My medical professionals were willing to use inaccurate scientific terms when it served their purpose, and I wasn't having it.
I got my weekly automated email this morning, congratulating me, “Week 8 is a big week; you’re no longer carrying an embryo, you’re carrying a fetus!”
Pregnancy literature loves to make a big deal about all the stages of life the baby passes through. I don’t have a problem with this. Reproduction, besides being sacred, is also a physical process describable by scientific terminology. Science has a language for all the stages of development of life: zygote, blastocyst, embryo, and fetus, infant, toddler, teenager, and adult are all just phases. Whether or not you’re opposed to abortion, there’s nothing wrong with the terms themselves.
So I was not offended when my obstetrician referred to my unborn baby as an fetus.
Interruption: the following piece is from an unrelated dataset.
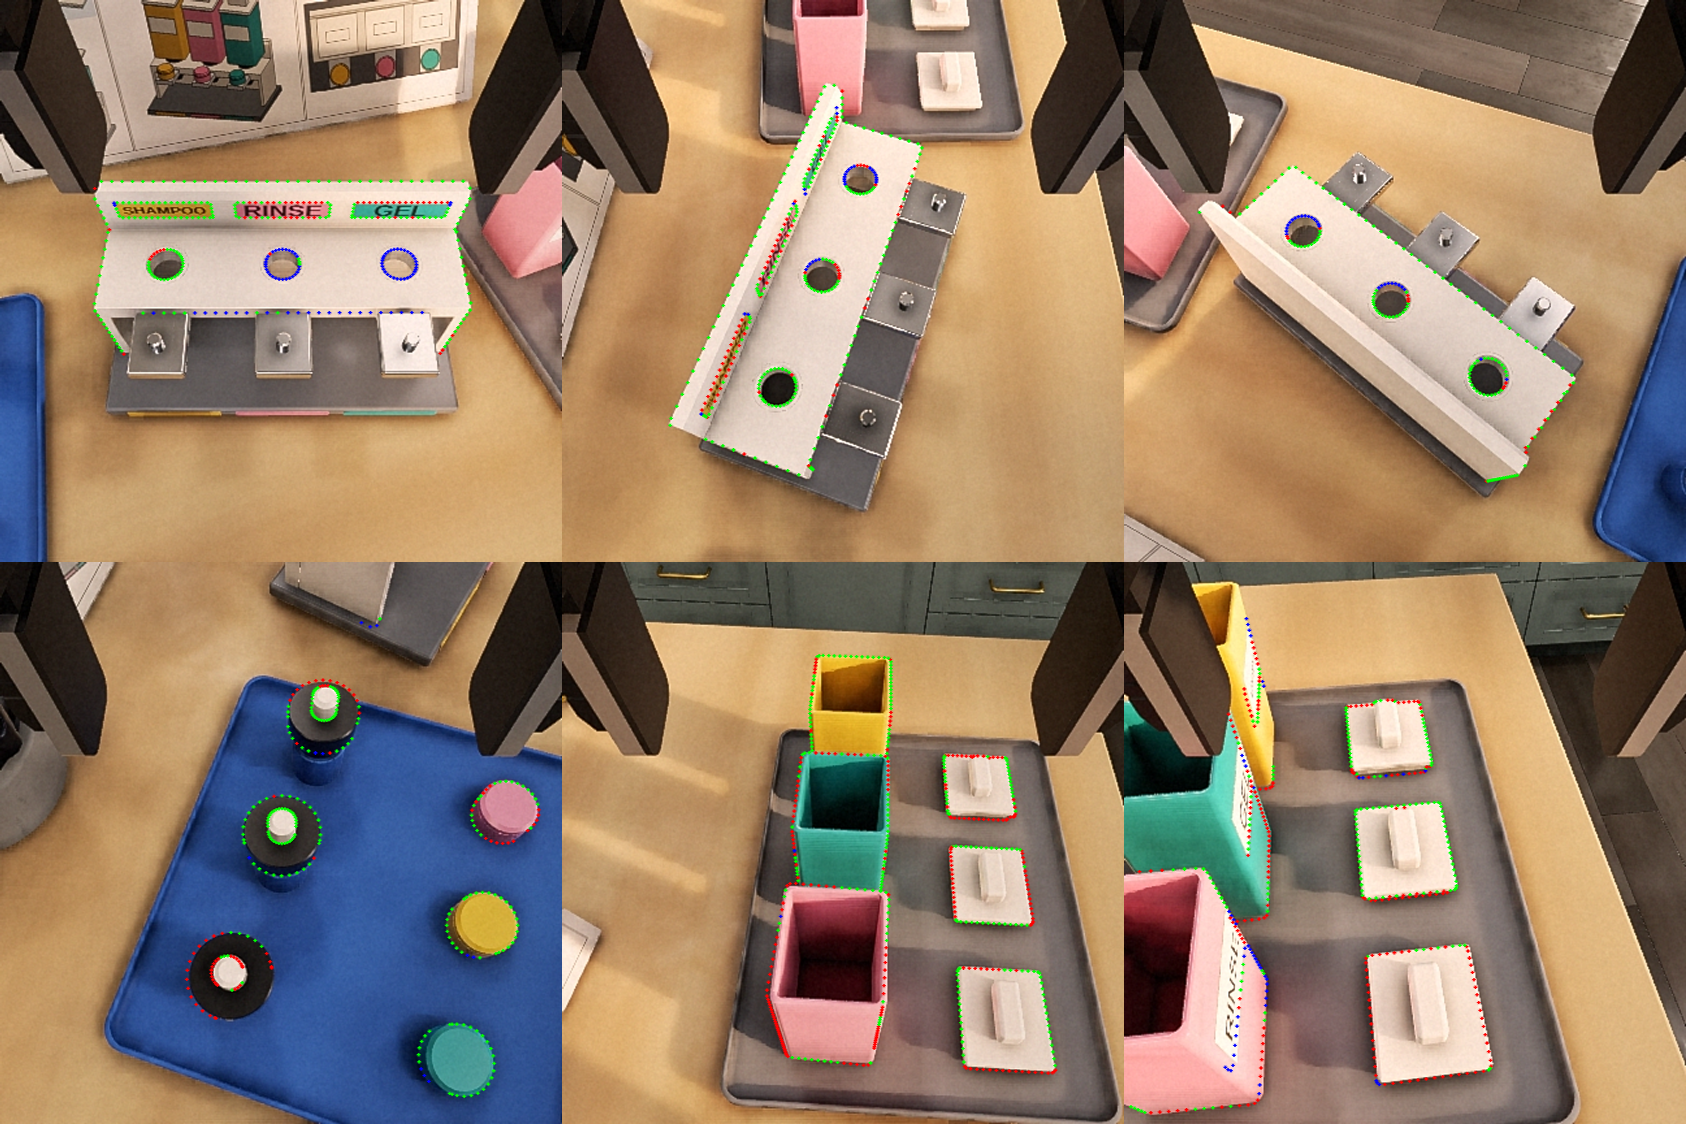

She’s not pro-life, but maybe she just wants to be specific. I was, however, extremely angry when she called my child a baby later on. Let me explain.
I miscarried in January, when the child was 8 weeks old. While I was pregnant, my doctor’s language was joyfully imprecise. She knew how happy I was, and we both eagerly listened to the “baby’s” heartbeat. After his death, although he had passed the stage to be called a fetus, the ultrasound tech, who knew the scientific term perfectly well, would only refer to him as an embryo. The doctor could only use the word “tissue.” They were intentionally using scientifically inaccurate language in a bid to comfort me.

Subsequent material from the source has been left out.